Seriously, now, folks, and this especially goes out to you post-literate dingleberries still stubbornly clinging to the rotting rectum of Ronald Reagan while desperately trying to convince yourselves and your fellow dead-enders that the Great Communicator was reincarnated through a former pizza mogul whose greatest claim to fame was in hurtling his peoples' image back to the days of Mandingo:
It's time to finally own up to this hideously elongated joke known as the Cain Train and admit it has long since passed and that now it's up to those of us in the reality-based community to add the final exclamation point to this seemingly neverending punchline.
This man had made more passes than Tom Brady with no running game. His mind went blank when asked about Libya. His mind went blank again when Chris Wallace asked him about right of return. Both times, Cain had that elephant in the headlights look and yet his supporters still threw millions at his feet.
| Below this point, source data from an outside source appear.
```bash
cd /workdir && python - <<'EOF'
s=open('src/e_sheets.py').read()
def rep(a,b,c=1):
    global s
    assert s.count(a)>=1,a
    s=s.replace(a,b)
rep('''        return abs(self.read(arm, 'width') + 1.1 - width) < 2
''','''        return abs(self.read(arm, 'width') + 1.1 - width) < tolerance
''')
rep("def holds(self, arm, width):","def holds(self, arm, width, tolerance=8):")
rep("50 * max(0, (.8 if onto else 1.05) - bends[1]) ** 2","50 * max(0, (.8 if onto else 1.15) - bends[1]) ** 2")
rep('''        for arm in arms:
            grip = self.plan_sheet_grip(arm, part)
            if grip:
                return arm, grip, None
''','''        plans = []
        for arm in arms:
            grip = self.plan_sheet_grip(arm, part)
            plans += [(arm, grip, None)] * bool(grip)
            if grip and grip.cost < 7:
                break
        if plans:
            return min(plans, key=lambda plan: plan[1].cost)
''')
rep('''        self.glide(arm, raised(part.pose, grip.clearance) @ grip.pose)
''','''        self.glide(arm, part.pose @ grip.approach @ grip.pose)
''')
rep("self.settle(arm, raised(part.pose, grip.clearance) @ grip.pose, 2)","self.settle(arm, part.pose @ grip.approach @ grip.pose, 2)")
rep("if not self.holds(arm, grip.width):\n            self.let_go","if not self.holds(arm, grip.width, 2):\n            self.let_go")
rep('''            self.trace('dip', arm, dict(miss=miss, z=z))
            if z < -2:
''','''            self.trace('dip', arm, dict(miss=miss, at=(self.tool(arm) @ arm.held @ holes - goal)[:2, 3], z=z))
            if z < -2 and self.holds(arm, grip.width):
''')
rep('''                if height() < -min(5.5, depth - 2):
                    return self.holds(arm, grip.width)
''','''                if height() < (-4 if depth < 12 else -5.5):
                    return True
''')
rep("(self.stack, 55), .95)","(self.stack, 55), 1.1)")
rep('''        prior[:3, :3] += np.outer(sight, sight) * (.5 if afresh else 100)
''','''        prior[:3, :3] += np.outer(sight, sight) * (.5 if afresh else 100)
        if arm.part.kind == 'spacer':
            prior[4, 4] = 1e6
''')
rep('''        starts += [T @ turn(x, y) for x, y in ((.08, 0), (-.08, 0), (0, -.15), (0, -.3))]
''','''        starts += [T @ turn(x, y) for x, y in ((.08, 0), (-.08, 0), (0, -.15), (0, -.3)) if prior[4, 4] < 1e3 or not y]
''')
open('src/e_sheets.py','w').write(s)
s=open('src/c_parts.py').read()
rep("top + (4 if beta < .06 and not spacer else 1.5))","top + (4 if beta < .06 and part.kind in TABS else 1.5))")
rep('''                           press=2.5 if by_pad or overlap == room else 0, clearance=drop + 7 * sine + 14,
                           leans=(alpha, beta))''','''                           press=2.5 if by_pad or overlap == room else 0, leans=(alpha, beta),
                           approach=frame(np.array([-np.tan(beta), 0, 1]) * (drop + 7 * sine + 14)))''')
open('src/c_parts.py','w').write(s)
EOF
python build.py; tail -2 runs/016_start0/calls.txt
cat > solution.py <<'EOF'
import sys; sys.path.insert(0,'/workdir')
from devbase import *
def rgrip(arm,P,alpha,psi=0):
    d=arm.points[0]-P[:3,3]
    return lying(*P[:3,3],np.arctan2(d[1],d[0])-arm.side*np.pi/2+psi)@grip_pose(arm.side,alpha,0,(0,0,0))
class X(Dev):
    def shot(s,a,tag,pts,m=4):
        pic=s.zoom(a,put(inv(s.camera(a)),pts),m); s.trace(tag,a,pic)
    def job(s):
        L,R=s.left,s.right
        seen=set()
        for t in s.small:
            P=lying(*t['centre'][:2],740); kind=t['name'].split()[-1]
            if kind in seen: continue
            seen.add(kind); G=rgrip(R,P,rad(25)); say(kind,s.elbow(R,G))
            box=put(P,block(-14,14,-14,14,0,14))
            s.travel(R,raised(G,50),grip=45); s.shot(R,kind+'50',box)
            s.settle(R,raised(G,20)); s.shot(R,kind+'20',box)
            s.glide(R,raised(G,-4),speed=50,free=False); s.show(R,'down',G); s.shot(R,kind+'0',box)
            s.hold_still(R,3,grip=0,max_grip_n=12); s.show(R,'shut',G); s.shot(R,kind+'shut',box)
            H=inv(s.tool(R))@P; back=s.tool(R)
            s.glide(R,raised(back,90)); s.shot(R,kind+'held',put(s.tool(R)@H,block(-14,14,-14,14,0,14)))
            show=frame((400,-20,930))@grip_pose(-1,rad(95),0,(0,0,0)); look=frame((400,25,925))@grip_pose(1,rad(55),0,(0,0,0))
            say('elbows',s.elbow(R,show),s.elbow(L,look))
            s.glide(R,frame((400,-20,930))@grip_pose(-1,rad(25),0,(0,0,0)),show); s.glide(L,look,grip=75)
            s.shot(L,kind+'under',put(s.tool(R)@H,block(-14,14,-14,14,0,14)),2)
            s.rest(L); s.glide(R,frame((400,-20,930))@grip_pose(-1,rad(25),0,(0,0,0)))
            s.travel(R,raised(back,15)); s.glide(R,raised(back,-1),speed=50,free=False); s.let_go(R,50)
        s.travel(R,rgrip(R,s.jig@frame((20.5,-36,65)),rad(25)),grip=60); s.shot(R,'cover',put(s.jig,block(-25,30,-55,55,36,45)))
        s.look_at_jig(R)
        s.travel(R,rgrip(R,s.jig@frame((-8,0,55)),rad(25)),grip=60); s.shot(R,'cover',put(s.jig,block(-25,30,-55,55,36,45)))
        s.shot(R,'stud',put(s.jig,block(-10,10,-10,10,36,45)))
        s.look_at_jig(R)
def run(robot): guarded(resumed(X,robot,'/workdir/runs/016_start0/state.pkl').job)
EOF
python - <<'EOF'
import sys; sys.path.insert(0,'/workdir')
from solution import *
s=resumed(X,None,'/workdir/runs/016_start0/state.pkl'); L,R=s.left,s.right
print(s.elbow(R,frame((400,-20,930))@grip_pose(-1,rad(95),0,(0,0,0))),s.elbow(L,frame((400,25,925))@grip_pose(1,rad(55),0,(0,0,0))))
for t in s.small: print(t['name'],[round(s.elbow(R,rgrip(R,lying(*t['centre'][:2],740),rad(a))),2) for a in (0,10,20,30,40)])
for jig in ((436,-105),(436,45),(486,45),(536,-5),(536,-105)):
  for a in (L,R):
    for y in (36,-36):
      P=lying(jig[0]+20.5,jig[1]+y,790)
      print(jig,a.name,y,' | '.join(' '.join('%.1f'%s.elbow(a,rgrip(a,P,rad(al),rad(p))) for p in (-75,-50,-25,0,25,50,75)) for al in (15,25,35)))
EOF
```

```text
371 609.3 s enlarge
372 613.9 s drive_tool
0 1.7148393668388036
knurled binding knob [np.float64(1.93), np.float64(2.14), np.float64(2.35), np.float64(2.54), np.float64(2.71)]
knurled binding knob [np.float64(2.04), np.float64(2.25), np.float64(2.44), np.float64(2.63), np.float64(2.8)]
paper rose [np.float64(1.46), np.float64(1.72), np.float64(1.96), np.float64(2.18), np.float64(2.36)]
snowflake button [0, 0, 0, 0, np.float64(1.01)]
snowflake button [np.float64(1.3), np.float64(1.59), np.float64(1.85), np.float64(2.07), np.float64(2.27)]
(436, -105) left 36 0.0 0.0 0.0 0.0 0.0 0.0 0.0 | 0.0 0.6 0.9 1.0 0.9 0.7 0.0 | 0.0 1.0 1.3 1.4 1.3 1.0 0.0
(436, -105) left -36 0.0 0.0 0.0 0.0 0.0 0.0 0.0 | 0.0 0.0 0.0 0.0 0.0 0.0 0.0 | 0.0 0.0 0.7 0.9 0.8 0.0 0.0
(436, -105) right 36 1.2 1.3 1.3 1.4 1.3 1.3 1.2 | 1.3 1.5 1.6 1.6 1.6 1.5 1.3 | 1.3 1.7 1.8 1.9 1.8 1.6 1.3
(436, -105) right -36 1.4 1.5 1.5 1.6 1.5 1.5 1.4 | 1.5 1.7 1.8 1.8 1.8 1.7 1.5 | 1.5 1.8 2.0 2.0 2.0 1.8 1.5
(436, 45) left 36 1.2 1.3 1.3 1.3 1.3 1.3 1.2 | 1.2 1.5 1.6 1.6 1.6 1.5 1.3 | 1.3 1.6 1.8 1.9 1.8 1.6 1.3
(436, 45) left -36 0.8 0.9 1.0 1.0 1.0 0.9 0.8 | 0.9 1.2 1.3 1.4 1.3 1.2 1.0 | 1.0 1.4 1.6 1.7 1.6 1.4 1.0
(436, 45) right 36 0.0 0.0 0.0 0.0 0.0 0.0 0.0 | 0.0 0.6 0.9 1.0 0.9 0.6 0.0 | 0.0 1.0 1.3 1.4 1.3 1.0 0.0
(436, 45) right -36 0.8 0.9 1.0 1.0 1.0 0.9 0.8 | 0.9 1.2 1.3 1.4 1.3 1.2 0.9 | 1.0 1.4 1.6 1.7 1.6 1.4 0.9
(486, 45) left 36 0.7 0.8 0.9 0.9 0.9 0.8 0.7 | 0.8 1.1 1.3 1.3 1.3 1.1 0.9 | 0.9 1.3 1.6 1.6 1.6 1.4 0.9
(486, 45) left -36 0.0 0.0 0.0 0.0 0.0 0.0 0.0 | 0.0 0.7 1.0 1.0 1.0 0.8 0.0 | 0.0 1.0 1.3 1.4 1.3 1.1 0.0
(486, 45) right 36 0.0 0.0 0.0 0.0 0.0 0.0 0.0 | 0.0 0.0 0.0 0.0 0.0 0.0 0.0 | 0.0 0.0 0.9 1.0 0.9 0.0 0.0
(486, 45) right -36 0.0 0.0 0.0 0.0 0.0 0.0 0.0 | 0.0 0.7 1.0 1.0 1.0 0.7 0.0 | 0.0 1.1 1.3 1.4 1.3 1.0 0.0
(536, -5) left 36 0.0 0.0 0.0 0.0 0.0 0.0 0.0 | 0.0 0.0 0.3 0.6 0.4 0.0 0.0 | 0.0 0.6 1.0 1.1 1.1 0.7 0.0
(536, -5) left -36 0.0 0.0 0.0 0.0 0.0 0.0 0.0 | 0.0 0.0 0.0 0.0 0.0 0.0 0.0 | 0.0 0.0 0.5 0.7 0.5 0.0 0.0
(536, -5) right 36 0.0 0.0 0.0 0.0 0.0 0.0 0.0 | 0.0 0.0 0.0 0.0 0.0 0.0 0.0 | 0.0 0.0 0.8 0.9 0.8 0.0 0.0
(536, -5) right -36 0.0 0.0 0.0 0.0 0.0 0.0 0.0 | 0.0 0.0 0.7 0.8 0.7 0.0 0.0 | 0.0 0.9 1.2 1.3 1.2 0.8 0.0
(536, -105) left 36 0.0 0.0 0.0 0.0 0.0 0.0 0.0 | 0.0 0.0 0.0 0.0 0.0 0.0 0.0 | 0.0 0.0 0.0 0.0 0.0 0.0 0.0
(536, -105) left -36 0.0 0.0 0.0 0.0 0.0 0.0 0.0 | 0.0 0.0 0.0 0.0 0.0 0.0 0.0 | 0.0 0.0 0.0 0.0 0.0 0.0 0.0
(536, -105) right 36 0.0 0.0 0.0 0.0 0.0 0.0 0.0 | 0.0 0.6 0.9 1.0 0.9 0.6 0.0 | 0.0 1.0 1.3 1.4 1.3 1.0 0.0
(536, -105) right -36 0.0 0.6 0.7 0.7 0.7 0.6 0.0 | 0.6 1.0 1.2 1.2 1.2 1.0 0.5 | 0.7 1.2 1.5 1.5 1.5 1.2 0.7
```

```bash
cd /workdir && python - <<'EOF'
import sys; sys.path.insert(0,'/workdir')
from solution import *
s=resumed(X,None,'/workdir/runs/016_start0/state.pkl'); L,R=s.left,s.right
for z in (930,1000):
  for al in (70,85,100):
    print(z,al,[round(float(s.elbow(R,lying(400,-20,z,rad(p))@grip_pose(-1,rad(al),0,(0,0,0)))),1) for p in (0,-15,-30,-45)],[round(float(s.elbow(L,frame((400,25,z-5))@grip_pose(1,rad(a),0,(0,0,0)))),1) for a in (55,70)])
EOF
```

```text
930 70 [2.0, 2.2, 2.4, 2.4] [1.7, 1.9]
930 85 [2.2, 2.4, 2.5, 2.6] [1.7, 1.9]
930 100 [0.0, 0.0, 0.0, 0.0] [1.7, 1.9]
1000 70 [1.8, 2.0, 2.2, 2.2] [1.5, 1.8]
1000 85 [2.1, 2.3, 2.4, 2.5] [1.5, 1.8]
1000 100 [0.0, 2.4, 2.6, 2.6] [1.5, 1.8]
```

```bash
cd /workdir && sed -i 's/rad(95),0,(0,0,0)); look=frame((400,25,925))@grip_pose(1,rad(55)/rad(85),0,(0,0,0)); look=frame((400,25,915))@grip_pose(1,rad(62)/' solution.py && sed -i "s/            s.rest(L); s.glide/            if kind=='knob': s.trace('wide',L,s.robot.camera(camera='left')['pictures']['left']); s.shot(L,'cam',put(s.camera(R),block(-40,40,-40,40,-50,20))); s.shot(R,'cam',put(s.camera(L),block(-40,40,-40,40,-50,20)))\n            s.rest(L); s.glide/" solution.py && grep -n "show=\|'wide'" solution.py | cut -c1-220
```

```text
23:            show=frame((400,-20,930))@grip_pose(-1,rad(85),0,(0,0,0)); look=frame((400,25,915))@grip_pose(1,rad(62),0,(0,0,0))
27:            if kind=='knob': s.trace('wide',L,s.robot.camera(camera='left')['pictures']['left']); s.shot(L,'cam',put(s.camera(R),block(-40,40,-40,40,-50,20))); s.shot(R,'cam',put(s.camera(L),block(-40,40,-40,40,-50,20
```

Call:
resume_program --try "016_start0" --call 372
He's now been accused of actually scoring for 13 years in a row by a woman in Georgia and his Arizona campaign chair Lori "Annie Oakley" Klein didn't make matters better for him with her own defense. And she'd actually done better than Cain's own lawyer who, in his own spirited and speedy defense, didn't exactly deny the allegations.
His campaign spots make less sense than Fellini if he made films on purple microdot. He thinks Pokemon is a poet, got his 9-9-9 tax plan from Sim City and, for all we know, his national security strategy was based on Doom. His defiantly and proudly ignorant thoughts on other countries such as Uz-beki-beki-beki-beki-stan-stan make Rick Perry look like a foreign policy wonk.
He contradicted himself on abortion and women's rights faster than Mitt Romney on black beauties and has otherwise shown himself to be so stupendously unqualified for any public office let alone the presidency that millions of liberals are getting the dry heaves at the thought of another George W. Bush.
So here's my idea: We have SEAL Team Six abduct Herman Cain, put him in four point King Kong shackles like some right wing version of the Vitruvian Man, tour him like some village roadshow from coast to coast where anyone with a couple of bucks and a proper sense of outrage at this obscene mockery of the electoral process can then cock-punch Herman Cain from now until the caucuses.
We can sell it on PPV for $49.95 and, combined with the CPR (Cock-Punching Revenue) generate some income for schools, hospitals, unemployment benefits and infrastructure rebuilding, which immediately is a better and more humane plan for addressing these issues than anything Herman Cain and the rest of the GOP has come up with.
Seriously. Let's all punch Herman Cain so hard in his nether regions that his scrotum pops in like an inverted nipple. Because it's a masterfully sinister feat of dexterity when you can make people like Donald Trump and Sarah Palin sound like voices of reason for the Republican Party, as well as taking the heat off the other GOP psychopaths such as Rick Santorum, Newt Gingrich, Mitt Romney and Michele Bachmann.
We are all Herman Cain's wife. No doubt, there are many of us who wonder aloud or to ourselves what is keeping that woman silently and invisibly Velcro'd to her husband's hip considering all the allegations from at least six women. How loathsome do you have to be in your long-standing moral turpitude when a New Hampshire newspaper and several other conservative media outlets pass you by to go for another serial adulterer like Newt Gingrich?